Making Patton: A Classic War Film's Epic Journey to the Silver Screen
Forever known for its blazing cinematic image of General George S. Patton (portrayed by George C. Scott) addressing his troops in front of a mammoth American flag, Patton won seven Oscars in 1971, including those for Best Picture and Best Actor. In doing so, it beat out a much-ballyhooed M*A*S*H, irreverent darling of the critics, and grossed $60 million despite an intense anti-war climate. But, as Nicholas Evan Sarantakes reveals, it was a film that almost didn't get made.
Sarantakes offers an engaging and richly detailed production history of what became a critically acclaimed box office hit. He takes readers behind the scenes, even long before any scenes were ever conceived, to recount the trials and tribulations that attended the epic efforts of producer Frank McCarthy—like Patton a U.S. Army general—and Twentieth Century Fox to finally bring Patton to the screen after eighteen years of planning.
Sarantakes recounts how filmmakers had to overcome the reluctance of Patton's family, copyright issues with biographers, competing efforts for a biopic, and Department of Defense red tape. He chronicles the long search for a leading man—including discussions with Burt Lancaster, John Wayne, and even Ronald Reagan—before settling on Scott, a brilliant actor who brought to the part both enthusiasm for the project and identification with Patton's passionate persona. He also tracks the struggles to shoot the movie with a large multinational cast, huge outlays for military equipment, and filming in six countries over a mere six months. And he provides revealing insider stories concerning, for example, Scott's legendary drinking bouts and the origins of and debate over his famous opening monologue.
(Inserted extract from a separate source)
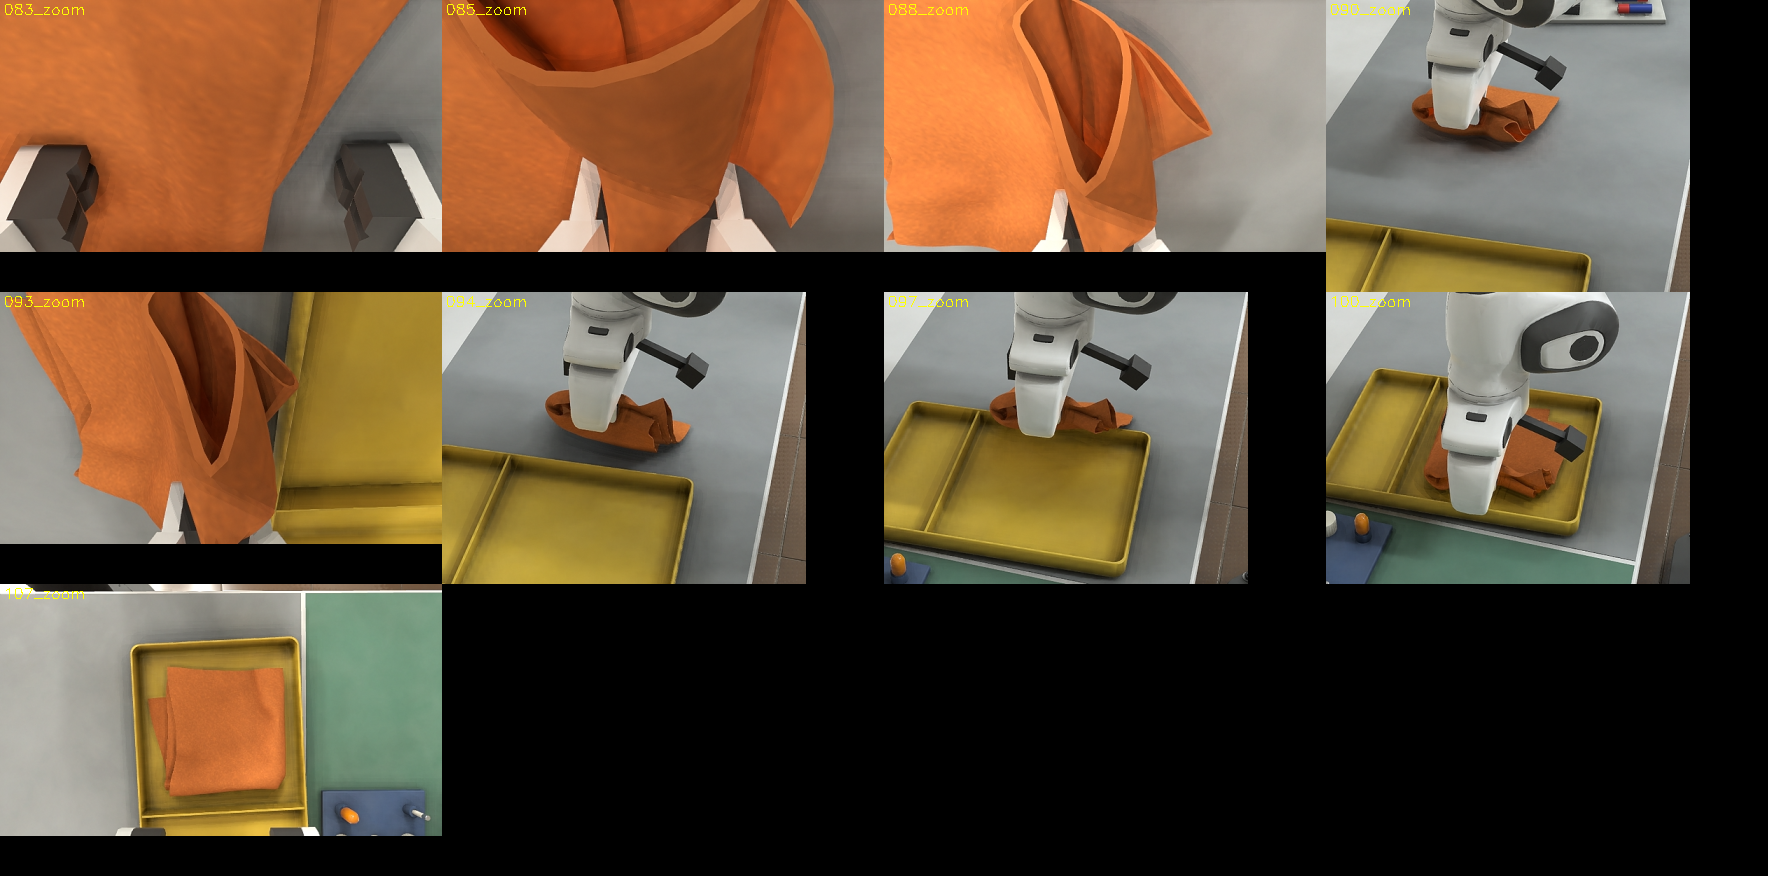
Drawing on extensive research in the papers of Frank McCarthy and director Franklin Schaffner, studio archives, records of the Academy of Motion Picture Arts and Sciences, contemporary journalism, and oral histories, Sarantakes ultimately shows us that Patton is more than just one of the best war films ever made. Culturally, it also spoke to national ideals while exposing complex truths about power in the mid-twentieth century.